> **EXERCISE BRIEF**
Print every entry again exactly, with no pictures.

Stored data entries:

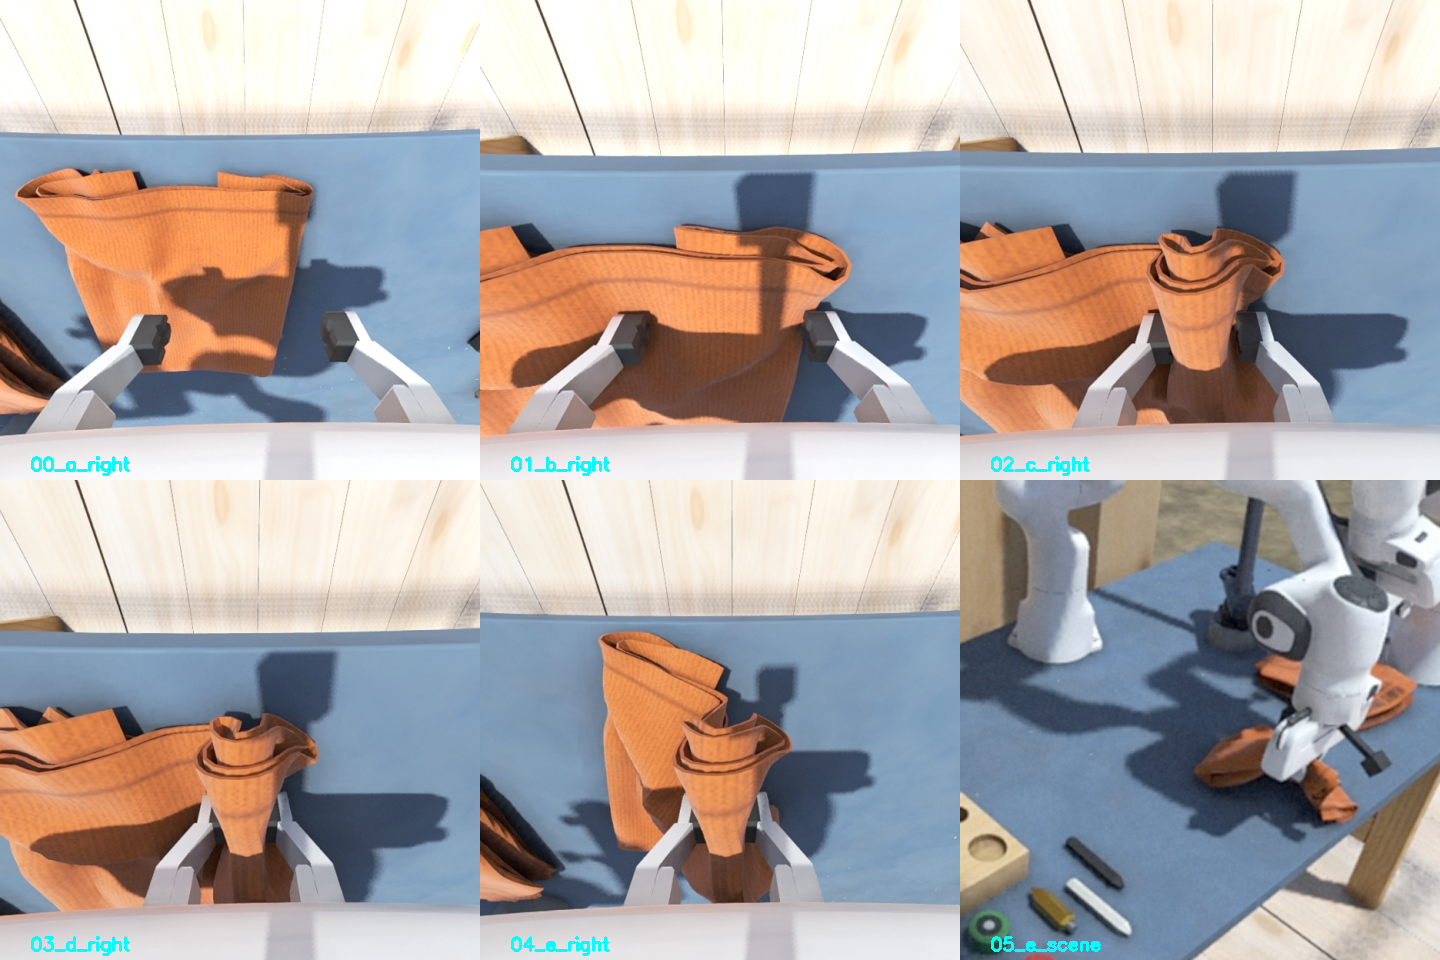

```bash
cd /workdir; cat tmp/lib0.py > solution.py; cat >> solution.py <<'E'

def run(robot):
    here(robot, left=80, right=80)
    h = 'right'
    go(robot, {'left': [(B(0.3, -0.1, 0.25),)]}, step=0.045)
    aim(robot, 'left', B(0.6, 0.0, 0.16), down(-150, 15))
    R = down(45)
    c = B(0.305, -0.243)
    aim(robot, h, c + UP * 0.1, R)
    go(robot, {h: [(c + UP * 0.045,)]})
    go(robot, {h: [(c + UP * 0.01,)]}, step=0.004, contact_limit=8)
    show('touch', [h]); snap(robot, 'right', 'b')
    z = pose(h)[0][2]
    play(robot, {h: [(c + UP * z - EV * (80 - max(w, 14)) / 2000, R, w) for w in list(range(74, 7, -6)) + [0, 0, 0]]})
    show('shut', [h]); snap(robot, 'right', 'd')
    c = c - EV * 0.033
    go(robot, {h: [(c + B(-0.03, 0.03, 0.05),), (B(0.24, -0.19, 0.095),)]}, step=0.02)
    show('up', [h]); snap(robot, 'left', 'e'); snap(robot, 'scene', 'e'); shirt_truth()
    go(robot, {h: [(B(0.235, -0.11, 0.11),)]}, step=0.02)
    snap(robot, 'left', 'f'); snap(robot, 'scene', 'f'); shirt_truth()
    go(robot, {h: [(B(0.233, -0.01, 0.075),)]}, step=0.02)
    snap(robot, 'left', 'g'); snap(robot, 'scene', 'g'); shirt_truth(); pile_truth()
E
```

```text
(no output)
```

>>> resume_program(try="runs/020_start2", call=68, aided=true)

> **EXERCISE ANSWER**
```bash
cd /workdir; cat tmp/lib0.py > solution.py; cat >> solution.py <<'E'

def run(robot):
    here(robot, left=80, right=80)
    h = 'right'
    go(robot, {'left': [(B(0.3, -0.1, 0.25),)]}, step=0.045)
    aim(robot, 'left', B(0.6, 0.0, 0.16), down(-150, 15))
    R = down(45)
    c = B(0.305, -0.243)
    aim(robot, h, c + UP * 0.1, R)
    go(robot, {h: [(c + UP * 0.045,)]})
    go(robot, {h: [(c + UP * 0.01,)]}, step=0.004, contact_limit=8)
    show('touch', [h]); snap(robot, 'right', 'b')
    z = pose(h)[0][2]
    play(robot, {h: [(c + UP * z - EV * (80 - max(w, 14)) / 2000, R, w) for w in list(range(74, 7, -6)) + [0, 0, 0]]})
    show('shut', [h]); snap(robot, 'right', 'd')
    c = c - EV * 0.033
    go(robot, {h: [(c + B(-0.03, 0.03, 0.05),), (B(0.24, -0.19, 0.095),)]}, step=0.02)
    show('up', [h]); snap(robot, 'left', 'e'); snap(robot, 'scene', 'e'); shirt_truth()
    go(robot, {h: [(B(0.235, -0.11, 0.11),)]}, step=0.02)
    snap(robot, 'left', 'f'); snap(robot, 'scene', 'f'); shirt_truth()
    go(robot, {h: [(B(0.233, -0.01, 0.075),)]}, step=0.02)
    snap(robot, 'left', 'g'); snap(robot, 'scene', 'g'); shirt_truth(); pile_truth()
E
```

```text
(no output)
```

>>> resume_program(try="runs/020_start2", call=68, aided=true)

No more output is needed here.